Abra, 2 1/2, will happily jump across any span, whether it’s from a chair to the table or from the sofa to the floor. She’s not worried about getting hurt, even though she has in the past.
My older two children, Cade and Lucy, are starting to hear the whisper of Failure, warning them that they might not get it right. I see this most in their learning process, where they are sometimes afraid to try something a little out of their comfort zone. But, for example, when they write to their heart’s content, not worrying about spelling or grammar or punctuation, they exhibit a joy and excitement they wouldn’t have felt if they hadn’t tried.

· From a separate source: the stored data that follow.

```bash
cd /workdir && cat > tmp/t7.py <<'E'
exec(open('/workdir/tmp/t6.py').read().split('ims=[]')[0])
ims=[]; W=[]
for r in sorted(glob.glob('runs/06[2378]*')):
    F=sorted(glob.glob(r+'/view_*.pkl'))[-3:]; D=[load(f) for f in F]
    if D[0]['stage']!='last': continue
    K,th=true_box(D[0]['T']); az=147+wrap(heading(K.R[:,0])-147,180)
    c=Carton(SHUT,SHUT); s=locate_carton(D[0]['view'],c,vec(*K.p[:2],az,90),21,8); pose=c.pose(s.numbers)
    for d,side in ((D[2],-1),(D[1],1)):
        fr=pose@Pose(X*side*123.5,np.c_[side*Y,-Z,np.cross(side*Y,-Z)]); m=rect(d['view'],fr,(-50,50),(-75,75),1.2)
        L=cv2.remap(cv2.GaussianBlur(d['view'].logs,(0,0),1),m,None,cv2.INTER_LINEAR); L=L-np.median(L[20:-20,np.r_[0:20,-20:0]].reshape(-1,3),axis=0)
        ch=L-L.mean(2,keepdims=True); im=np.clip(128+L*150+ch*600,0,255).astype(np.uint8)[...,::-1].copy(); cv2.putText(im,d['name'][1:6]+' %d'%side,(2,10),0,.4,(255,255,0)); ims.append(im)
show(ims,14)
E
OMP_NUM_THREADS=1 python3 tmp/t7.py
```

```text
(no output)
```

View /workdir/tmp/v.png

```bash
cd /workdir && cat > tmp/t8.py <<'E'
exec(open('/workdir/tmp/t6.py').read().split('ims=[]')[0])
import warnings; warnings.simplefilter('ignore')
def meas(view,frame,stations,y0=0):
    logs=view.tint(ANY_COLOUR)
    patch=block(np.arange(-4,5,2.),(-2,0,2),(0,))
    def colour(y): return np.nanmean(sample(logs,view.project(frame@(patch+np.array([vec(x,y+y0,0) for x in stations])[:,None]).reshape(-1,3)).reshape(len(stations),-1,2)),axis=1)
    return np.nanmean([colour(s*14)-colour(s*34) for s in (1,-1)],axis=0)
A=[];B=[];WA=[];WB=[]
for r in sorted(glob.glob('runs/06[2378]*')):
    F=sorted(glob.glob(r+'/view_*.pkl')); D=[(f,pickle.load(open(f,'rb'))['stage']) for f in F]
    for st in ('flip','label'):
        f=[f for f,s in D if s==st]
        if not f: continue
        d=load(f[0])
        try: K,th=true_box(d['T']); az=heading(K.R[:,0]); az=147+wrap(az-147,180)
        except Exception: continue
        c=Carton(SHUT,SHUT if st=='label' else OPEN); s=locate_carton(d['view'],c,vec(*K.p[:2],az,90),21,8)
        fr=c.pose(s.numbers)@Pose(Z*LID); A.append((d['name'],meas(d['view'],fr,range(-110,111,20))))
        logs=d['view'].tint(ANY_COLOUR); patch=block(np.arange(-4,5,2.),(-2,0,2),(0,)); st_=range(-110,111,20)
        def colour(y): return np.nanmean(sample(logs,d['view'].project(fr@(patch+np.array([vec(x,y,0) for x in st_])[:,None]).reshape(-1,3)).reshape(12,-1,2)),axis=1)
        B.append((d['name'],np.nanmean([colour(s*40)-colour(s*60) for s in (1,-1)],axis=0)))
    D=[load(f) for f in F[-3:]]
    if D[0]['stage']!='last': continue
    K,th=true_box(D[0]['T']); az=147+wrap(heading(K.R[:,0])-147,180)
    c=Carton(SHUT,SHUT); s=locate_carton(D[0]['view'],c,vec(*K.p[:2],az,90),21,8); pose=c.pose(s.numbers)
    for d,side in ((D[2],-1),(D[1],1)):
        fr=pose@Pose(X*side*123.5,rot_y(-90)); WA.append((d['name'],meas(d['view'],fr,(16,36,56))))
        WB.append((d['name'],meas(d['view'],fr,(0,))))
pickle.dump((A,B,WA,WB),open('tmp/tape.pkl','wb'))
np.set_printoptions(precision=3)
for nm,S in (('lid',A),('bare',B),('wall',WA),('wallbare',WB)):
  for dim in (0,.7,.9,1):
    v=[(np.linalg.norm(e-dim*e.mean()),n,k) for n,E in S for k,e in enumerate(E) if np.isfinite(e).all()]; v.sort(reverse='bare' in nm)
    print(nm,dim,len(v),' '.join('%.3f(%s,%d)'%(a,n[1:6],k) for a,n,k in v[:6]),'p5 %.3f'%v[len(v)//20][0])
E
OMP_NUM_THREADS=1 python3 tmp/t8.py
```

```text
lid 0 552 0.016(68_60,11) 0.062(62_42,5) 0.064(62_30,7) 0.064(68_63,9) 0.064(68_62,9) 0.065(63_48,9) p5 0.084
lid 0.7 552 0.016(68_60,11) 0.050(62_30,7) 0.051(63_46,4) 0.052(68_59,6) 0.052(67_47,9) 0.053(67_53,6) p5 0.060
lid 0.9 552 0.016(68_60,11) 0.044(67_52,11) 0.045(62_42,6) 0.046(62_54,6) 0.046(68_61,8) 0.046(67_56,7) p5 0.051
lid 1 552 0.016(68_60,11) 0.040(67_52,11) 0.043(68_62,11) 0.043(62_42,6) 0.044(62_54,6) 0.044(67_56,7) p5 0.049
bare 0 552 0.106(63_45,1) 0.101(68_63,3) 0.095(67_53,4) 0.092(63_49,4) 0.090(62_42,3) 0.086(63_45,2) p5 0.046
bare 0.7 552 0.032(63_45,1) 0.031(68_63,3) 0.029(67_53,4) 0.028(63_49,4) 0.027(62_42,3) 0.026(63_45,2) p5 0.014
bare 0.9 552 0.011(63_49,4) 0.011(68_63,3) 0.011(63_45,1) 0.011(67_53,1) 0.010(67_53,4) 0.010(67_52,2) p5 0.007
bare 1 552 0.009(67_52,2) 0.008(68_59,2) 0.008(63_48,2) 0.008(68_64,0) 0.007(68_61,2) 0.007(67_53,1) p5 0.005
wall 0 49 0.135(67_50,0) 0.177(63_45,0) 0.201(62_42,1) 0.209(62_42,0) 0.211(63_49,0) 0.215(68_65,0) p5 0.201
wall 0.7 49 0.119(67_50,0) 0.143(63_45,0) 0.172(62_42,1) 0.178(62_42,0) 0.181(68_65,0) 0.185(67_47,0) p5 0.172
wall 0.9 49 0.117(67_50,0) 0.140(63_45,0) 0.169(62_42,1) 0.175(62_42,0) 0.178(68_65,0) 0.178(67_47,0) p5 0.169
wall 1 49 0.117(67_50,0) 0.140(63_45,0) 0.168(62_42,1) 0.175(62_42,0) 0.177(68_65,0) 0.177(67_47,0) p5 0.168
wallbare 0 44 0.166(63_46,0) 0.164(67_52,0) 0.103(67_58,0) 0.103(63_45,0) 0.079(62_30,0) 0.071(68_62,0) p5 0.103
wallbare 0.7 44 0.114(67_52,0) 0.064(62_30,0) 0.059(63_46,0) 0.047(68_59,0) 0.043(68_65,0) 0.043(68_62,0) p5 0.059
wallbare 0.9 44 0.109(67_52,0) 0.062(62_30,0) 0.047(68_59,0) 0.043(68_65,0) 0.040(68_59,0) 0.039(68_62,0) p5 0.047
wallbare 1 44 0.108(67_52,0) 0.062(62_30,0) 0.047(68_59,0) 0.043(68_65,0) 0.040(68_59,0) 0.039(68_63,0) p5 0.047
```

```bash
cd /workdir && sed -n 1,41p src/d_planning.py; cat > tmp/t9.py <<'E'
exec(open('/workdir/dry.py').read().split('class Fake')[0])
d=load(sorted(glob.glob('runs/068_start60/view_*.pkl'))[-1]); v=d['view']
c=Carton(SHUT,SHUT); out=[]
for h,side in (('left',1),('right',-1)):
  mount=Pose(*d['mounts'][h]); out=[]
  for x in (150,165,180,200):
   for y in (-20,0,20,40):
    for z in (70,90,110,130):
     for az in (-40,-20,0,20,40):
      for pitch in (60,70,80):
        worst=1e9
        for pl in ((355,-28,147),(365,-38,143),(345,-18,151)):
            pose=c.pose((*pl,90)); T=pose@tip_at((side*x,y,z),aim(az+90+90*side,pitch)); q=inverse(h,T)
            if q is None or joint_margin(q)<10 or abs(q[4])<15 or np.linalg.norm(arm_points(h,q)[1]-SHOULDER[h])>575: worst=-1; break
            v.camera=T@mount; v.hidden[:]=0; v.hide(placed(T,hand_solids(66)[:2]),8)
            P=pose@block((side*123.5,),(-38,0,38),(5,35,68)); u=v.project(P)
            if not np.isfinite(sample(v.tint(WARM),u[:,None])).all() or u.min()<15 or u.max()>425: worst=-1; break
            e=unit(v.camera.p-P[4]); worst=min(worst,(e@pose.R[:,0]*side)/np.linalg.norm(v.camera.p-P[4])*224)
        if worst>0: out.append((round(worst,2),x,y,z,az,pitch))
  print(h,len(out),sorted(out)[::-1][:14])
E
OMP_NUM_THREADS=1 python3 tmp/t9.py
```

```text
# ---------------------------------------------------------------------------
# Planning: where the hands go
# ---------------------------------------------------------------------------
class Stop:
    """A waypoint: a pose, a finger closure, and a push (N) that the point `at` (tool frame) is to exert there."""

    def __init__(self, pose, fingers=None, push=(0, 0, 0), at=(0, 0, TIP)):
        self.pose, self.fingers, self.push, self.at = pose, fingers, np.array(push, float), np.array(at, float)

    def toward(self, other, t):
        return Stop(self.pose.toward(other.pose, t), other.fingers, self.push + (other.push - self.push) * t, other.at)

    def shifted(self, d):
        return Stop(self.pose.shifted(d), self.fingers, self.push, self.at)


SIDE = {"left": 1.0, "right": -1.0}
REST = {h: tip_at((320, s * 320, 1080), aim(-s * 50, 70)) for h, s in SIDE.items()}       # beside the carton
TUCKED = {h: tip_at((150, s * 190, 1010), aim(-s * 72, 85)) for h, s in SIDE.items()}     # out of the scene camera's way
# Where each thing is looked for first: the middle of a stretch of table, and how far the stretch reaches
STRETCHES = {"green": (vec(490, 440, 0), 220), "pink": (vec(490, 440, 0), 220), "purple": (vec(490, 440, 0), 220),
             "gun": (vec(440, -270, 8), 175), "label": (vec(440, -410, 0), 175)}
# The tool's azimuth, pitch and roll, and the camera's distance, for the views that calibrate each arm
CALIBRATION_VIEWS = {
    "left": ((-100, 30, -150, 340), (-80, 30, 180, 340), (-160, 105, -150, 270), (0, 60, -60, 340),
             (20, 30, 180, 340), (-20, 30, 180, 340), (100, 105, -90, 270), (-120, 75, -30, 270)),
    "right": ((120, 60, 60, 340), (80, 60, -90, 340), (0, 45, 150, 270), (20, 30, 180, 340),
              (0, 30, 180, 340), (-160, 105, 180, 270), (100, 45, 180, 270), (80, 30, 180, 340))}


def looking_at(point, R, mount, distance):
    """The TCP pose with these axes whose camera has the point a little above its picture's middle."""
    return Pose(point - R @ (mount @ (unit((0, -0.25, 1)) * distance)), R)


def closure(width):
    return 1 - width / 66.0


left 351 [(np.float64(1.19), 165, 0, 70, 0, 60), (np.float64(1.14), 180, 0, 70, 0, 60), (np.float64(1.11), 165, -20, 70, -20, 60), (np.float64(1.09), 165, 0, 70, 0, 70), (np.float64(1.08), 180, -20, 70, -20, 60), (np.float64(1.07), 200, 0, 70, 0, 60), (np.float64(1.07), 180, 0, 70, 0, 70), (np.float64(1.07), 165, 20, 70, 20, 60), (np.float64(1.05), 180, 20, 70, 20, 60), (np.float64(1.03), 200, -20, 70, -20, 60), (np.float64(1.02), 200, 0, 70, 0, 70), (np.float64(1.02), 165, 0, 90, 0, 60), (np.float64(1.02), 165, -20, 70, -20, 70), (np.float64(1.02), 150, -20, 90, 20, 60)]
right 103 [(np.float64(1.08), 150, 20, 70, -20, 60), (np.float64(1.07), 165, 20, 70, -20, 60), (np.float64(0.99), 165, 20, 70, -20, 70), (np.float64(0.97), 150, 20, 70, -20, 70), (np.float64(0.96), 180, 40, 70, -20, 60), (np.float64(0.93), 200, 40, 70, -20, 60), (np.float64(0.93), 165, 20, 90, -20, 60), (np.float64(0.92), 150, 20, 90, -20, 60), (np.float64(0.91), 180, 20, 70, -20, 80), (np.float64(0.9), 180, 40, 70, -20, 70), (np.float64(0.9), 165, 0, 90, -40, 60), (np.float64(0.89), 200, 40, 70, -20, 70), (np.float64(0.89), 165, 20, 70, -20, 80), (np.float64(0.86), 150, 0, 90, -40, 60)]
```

I’d rather read their stories about Pentsilvigo (instead of Pennsylvania) than come over to the table and see that they hadn’t yet started for fear of spelling something wrong.
* * * * *
When Maile and I lived in England, I had a incredible mentor named John Walker. He and his wife Vicki took Maile in and treated us like we were their children, loaning us their car when we first arrived, inviting us to dinner when we would have spent otherwise lonely nights in our small cottage.
John was an incredibly successful business man, retired in his mid-50s but still buying businesses and turning others around. There’s one piece of advice from John that I’ll never forget – it was his mantra for life.
“Fail fast,” he’d tell me. “Make your decision and go with it. Use what you learn from the failures to make it better. If you sit there doing nothing, you’ll still encounter the same failures, except they’ll take you years to get past, instead of weeks.”
* * * * *
Feeling paralyzed by a decision?
Fail fast.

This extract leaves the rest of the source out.